Lena releases the button and slips her radio into her pocket. Provided that a prosecutor is available, they can fast-track a search warrant while they drive to Grimsta. She turns to Agnes, who is peering through the windows of the car.

“We’ll leave the car to the forensics,” Lena says. “I don’t want John to hole up at home. Do you know the way?”

Agnes nods. “It’s been a while since I was there, but I remember. It’s along the underground, the left.”

“I’ll follow your car.” As Lena turns to open the car door, she glances at the corner shop near Molly’s flat.

A man behind the counter inside the shop is looking at Lena through the yellow-tinted window. Middle Eastern, lean and wiry, in his fifties, sporting a thick beard and a black beanie.

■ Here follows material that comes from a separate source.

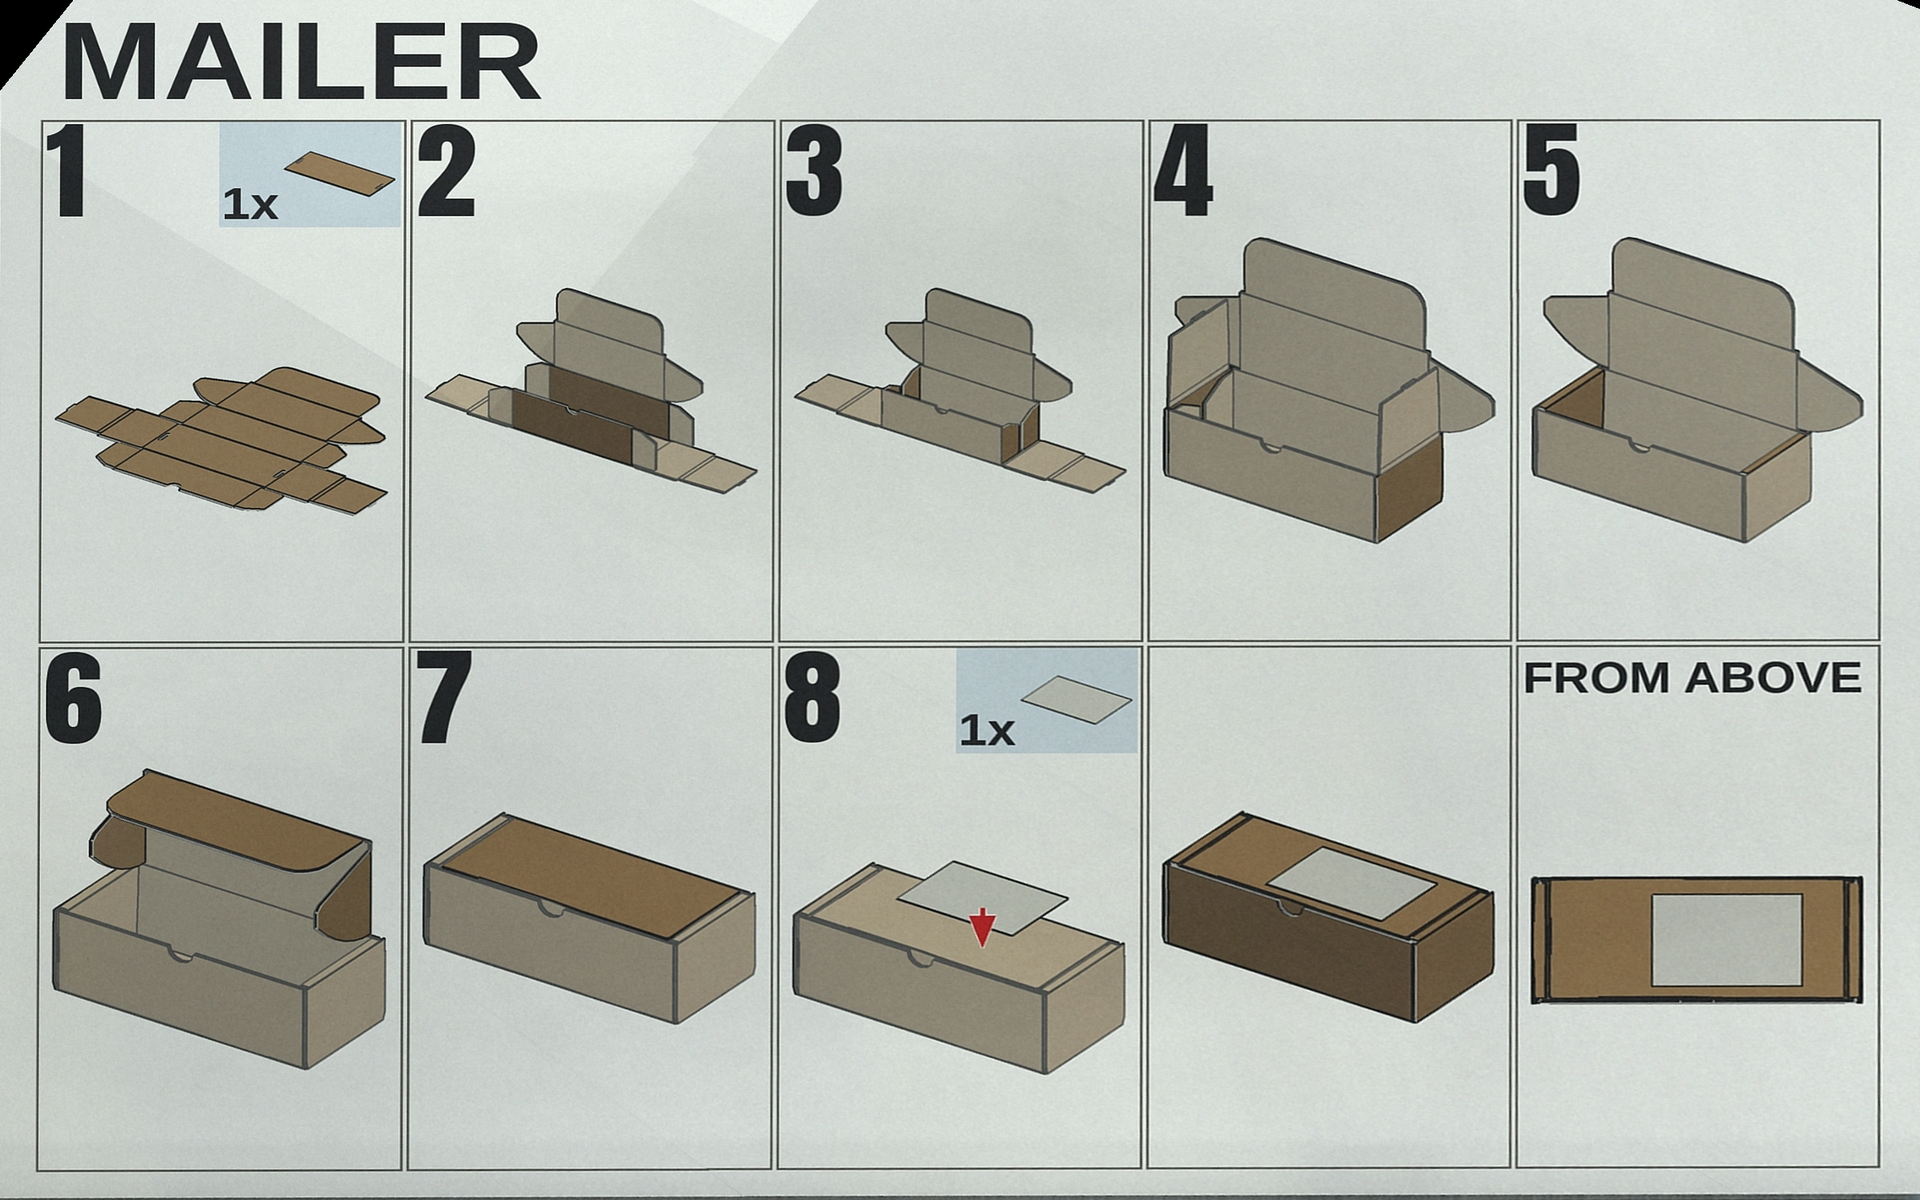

Less than five seconds pass before he looks away, but Lena has seen enough: there had been more than curiosity on his face.
Sadness,
she thinks.
Caution. Perhaps guilt.

Or fear.

“Wait here,” Lena says. “I’ll be right back.” She steps out of the car, squinting at the corner shop.

“Where are you going?” Agnes calls after Lena.

“I’m having a quick word with the shopkeeper.”

*

John

The woman scrambles in under the table on the ice and drags John in after her. A moment after he pulls his feet in, a large part in the centre of the ice breaks apart and falls down into the gaping lake, as if there is only air underneath.

Cowering under the table, John watches the hole in the ice grow larger. The wind wanes away, and the loud cracking stops. After a short while, the snow ceases its mad dance and falls in vertical lines around the table, twinkling in the light of the woman’s lantern. Silence rushes in to replace the pandemonium.

But the calm is brief; soon a sound wells up from the hole. There is a hint of a melody, an outline of a tune, steadily gaining in strength and rising in pitch. A few keening, drawn-out notes sung by a flute-like voice.

A woman’s voice. A song.

“Don’t listen.” The woman clutches John’s arm and pulls him away.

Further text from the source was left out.